В последующие дни он диктовал «Странички из дневника», а затем статью «О кооперации». На этот раз он размышляет о том, что все население должно стать цивилизованным и преодолеть целую полосу культурного развития. Каждый должен сделаться грамотным, толковым, научиться культурно торговать — научиться быть «культурным торгашом», выражаясь словами Ленина. «Под уменьем быть торгашом я понимаю уменье быть культурным торгашом. Это пусть намотают себе на ус русские люди или просто крестьяне… Он (крестьянин. — Ред.) торгует, но от этого до уменья быть культурным торгашом еще очень далеко. Он торгует сейчас по-азиатски, а для того, чтобы уметь быть торгашом, надо торговать по-европейски. От этого его отделяет целая эпоха». Но ведь ранее он почти полностью запретил свободную торговлю, установив на нее государственную монополию; при нэпе он разрешил развитие частного сектора, но в строгих границах. Поэтому теперешняя его мечта о «строе цивилизованных кооператоров при общественной собственности на средства производства» выглядела как нечто неосуществимое, крайне далекое от реальности. Он так и не объяснил, что он имеет в виду под словом «культура». Это слово было еще одним магическим словечком в обойме его пропагандистских средств, которое могло по его желанию принимать любое значение. По его мнению, для окончательной победы социализма в России осталось лишь одно: осуществить в ней культурную революцию. Он мечтал о том времени, когда все русские люди будут увлеченно читать книги и усвоят отменные манеры.

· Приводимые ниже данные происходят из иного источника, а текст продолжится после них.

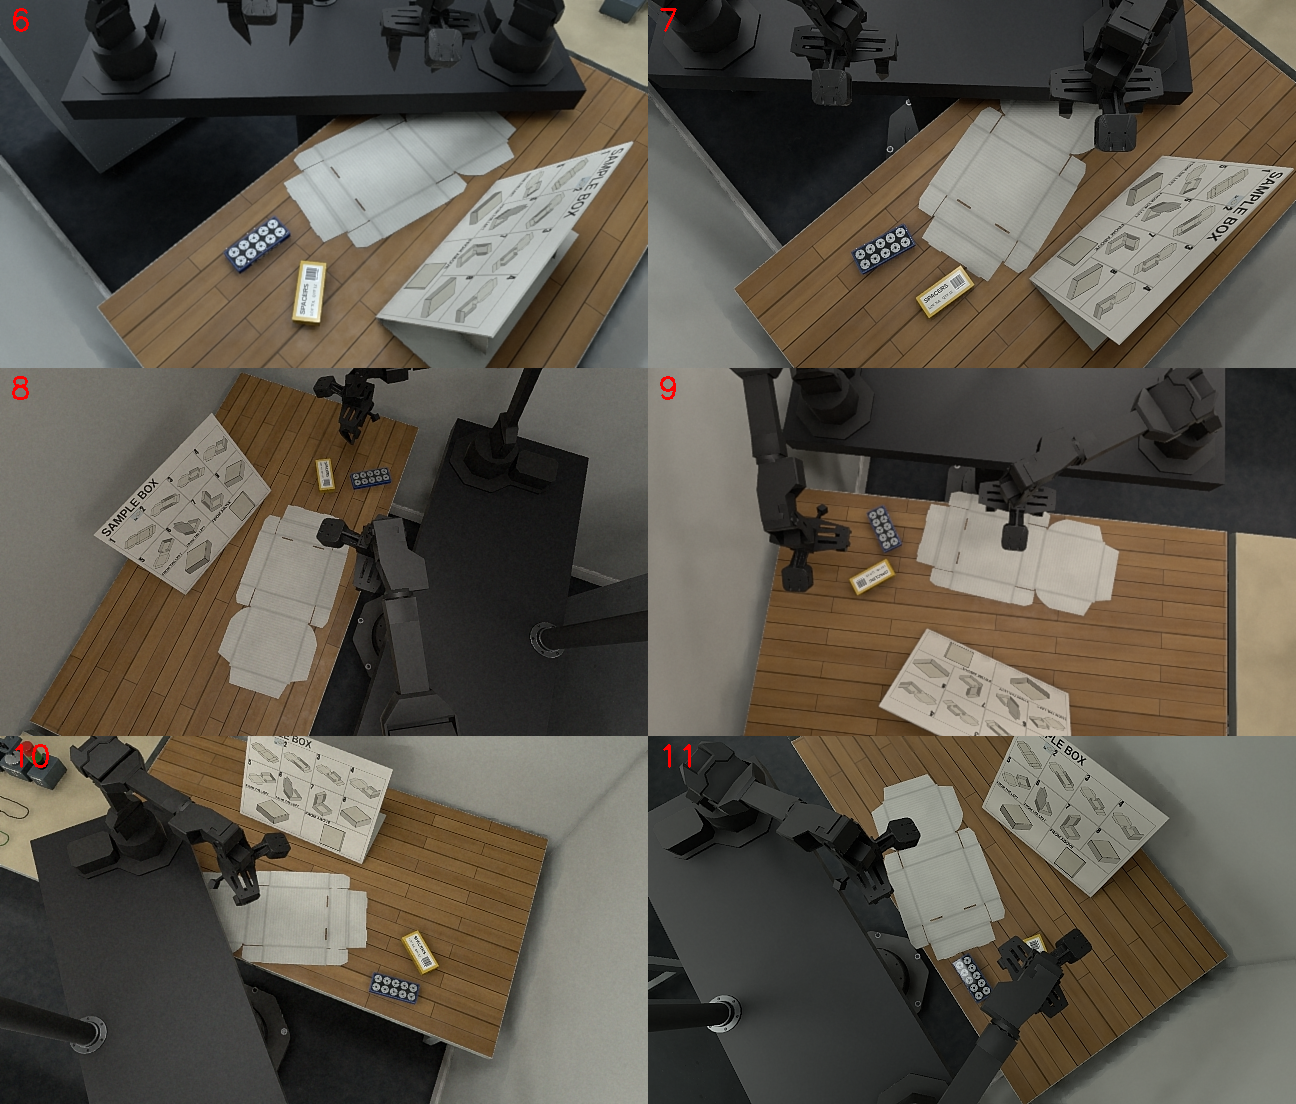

«Странички из дневника» и статья «О кооперации» были напечатаны в газете «Правда». Они по тону выпадают из всего написанного им ранее. В них уже нет большой едкости, напора. И вдруг неожиданно 4 января 1923 года Ленин решает продиктовать секретарю Лидии Фотиевой фрагмент, который должен был стать постскриптумом к декабрьской записи минувшего года, в которой он давал характеристики руководителям большевистской партии. Мы вновь ощущаем всю силу переполняющего его гнева.